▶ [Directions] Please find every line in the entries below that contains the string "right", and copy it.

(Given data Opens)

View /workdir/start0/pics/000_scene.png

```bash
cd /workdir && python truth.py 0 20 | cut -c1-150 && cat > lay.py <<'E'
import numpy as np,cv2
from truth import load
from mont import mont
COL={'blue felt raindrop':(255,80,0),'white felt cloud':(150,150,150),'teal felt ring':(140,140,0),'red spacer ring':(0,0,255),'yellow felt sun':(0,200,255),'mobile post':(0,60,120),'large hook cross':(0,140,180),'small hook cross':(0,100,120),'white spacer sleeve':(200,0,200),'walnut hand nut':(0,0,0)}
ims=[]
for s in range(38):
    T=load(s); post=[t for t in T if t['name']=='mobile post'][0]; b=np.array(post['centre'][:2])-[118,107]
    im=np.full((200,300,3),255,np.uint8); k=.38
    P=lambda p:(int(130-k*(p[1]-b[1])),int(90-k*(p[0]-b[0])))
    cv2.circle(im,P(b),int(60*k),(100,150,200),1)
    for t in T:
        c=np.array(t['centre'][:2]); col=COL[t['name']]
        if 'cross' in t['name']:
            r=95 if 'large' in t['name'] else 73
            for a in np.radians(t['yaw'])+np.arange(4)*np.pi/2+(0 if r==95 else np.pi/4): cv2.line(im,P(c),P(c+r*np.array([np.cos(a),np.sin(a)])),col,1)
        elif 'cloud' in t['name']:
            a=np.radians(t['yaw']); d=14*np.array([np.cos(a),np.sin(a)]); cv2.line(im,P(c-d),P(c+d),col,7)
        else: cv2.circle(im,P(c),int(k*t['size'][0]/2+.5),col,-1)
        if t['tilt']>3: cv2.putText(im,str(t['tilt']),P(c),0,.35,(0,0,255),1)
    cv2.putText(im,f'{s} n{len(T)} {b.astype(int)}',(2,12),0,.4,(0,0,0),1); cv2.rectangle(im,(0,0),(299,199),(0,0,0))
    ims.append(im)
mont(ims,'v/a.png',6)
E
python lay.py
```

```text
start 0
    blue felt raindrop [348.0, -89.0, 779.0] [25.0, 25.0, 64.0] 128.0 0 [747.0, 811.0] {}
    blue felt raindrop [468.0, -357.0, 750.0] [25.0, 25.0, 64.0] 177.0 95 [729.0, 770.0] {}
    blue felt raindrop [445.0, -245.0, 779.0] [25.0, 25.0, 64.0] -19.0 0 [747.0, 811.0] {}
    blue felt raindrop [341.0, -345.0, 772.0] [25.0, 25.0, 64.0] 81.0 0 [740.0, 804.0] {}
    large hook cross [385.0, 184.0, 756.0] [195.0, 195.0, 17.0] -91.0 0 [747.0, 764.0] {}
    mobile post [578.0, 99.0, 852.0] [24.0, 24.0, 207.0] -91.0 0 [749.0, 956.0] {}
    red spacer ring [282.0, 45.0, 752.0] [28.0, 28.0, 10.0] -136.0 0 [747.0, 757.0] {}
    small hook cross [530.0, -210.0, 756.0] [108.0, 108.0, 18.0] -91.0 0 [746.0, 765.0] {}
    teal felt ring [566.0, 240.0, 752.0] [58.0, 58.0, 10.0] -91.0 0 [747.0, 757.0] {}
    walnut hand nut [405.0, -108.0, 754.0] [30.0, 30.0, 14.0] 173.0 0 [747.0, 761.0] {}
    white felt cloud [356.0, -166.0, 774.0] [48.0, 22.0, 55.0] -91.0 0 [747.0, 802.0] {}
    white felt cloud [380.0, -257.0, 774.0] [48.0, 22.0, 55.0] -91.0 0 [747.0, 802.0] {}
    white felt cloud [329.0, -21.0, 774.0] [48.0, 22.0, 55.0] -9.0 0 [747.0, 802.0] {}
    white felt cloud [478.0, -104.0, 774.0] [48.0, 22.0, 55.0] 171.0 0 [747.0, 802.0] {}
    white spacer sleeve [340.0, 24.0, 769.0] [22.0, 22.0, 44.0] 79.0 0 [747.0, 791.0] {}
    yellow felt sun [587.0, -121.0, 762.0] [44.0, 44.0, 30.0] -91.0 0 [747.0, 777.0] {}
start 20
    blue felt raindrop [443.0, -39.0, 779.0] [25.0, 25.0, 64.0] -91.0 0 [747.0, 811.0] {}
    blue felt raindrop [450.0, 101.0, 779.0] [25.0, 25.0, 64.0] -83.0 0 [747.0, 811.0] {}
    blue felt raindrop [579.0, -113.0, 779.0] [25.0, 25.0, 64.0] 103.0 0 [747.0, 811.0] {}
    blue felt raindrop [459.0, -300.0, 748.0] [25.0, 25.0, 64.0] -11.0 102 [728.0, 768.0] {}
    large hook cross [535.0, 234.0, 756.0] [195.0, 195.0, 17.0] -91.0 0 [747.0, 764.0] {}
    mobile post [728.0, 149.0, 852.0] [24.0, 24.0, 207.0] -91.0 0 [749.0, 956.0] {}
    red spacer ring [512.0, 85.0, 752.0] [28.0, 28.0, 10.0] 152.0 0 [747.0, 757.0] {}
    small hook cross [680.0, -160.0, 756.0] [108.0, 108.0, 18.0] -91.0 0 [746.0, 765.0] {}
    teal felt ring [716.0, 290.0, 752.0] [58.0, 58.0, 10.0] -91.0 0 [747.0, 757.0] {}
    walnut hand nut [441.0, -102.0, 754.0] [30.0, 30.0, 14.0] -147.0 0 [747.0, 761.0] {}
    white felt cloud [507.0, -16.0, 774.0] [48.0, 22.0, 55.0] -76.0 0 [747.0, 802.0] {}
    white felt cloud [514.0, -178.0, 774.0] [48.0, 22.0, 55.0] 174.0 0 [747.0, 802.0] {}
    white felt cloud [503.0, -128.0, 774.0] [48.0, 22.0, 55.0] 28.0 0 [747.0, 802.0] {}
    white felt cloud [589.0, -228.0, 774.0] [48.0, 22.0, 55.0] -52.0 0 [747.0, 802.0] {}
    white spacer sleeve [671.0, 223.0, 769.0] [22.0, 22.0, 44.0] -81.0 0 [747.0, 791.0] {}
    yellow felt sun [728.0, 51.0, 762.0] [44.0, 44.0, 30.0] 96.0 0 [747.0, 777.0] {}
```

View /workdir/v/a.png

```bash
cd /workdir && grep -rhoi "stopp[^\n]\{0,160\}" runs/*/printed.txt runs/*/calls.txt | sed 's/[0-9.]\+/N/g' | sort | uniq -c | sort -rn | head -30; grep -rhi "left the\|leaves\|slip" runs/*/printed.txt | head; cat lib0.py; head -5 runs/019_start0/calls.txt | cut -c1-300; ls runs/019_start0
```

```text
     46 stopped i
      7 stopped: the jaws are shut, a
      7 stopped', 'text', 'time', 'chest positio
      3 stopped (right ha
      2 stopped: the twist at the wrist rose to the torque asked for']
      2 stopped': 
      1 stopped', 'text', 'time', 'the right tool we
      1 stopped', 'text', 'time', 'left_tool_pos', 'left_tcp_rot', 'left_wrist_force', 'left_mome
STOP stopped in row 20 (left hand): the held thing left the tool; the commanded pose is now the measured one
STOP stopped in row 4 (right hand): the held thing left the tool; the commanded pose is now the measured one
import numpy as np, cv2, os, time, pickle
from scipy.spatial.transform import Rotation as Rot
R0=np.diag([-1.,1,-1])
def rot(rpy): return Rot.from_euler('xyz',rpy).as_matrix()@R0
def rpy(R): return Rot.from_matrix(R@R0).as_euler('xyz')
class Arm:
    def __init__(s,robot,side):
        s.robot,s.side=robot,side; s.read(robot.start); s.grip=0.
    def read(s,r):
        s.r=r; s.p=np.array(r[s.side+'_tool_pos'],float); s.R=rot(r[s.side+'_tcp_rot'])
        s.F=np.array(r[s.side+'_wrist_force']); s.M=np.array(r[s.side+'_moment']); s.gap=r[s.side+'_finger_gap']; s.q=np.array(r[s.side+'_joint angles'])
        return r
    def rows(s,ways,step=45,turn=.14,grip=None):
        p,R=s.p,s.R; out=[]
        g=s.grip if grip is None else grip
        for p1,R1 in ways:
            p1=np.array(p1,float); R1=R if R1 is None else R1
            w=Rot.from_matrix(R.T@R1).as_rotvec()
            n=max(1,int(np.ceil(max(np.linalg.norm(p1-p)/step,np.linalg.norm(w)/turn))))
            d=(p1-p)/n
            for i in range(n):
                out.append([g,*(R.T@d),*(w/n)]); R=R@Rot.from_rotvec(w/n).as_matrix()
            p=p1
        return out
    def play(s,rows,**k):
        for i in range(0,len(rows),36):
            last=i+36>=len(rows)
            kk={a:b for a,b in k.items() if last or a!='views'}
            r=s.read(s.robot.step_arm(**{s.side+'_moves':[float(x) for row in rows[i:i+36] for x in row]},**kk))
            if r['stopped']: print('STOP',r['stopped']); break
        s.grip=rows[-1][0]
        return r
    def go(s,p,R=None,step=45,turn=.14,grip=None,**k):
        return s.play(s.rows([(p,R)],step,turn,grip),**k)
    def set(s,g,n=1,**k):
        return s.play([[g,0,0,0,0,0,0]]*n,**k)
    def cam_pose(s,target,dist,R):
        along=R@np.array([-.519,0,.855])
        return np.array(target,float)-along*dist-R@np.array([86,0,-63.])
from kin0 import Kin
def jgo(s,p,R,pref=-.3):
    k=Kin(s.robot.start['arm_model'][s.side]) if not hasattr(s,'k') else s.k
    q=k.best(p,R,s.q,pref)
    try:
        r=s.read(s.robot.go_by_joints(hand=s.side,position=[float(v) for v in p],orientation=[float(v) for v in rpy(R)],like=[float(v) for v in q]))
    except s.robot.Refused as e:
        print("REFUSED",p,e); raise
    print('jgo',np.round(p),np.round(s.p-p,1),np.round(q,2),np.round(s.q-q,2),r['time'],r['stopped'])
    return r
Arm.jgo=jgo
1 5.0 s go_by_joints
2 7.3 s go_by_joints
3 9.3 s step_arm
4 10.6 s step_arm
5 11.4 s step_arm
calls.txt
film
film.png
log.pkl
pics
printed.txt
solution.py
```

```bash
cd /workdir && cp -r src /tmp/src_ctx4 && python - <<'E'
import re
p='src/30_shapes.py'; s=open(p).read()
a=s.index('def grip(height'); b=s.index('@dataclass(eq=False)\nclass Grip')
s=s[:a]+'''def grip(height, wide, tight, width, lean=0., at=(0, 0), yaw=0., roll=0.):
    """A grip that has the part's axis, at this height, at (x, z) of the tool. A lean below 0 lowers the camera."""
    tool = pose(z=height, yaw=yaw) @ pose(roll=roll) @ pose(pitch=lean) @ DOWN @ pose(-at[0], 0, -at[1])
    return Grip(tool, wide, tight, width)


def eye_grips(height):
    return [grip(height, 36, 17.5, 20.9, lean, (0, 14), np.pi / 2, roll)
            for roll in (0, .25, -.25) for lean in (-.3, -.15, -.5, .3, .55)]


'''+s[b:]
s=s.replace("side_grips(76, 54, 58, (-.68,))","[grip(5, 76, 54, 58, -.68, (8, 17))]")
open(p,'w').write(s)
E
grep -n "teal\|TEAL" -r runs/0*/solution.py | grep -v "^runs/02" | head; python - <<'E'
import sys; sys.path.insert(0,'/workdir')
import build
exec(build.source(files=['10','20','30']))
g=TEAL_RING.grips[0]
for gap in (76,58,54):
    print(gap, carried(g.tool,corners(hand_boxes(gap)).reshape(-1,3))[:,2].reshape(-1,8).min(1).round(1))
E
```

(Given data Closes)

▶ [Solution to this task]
      3 stopped (right ha
      1 stopped', 'text', 'time', 'the right tool we
STOP stopped in row 4 (right hand): the held thing left the tool; the commanded pose is now the measured one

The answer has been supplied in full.